Each installation, literally, shines a light on a different facet on the relationship between humans and the wider world. For example:

  • Luke Jerram’s Gaia is perhaps the strongest reminder of our collective responsibility for the preservation of our planet. Seven metres in diameter, an inflatable sphere is projected with NASA imagery of the Earth’s surface, giving viewers a taste of the awe experienced when seeing our world from space.
  • Festival co-founder Anastasia Isachsen unveils Monad – an artwork making its international premiere at the festival. The work explores the meaning of the circle, what Pythagorus called the monad, in human culture and as a symbol of time – the order and rhythm of the universe.
  • Another premiere, Transnature, by Hotaru Visual Guerrilla, uses a video projection on the façade of the Nobel Peace Centre to fuse architecture with organic forms to explore a new reality based on a fusion of the human and the natural.

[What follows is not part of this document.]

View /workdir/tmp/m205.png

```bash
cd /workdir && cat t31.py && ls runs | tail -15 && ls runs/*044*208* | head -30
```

Safe, socially distanced and full of hope

Reflecting Fjord Oslo’s mission to create powerful collective experiences accessible to all residents and visitors, the installations are entirely free to view on an open- access basis throughout the festival. As they are located outdoors and available to view at any time between 6pm and 11pm, they can be enjoyed in full compliance with social-distancing measures, making Fjord Oslo is one of the few large-scale cultural events able to take place this year.

Free and open to view, the festival is Covid-safe and aims to make culture more accessible. Gaia by Luke Jerram at Bluedot in 2018, photo by Michael Jones.

With this in mind, artistic director Anastasia Isachsen was careful to select artworks that required no physical or close contact (such as touching buttons or passing through narrow spaces) and which are large enough to be viewed at a distance. In response to the negativity and uncertainty that have characterised life for many of us this year, Fjord Oslo has made a conscious effort to include colourful works that can help cultivate a sense of much-needed optimism, as well as two works (Gaia by Luke Jerram and Out/Elodie by Elsa Tomkowiak) that can be enjoyed in daylight as well as darkness.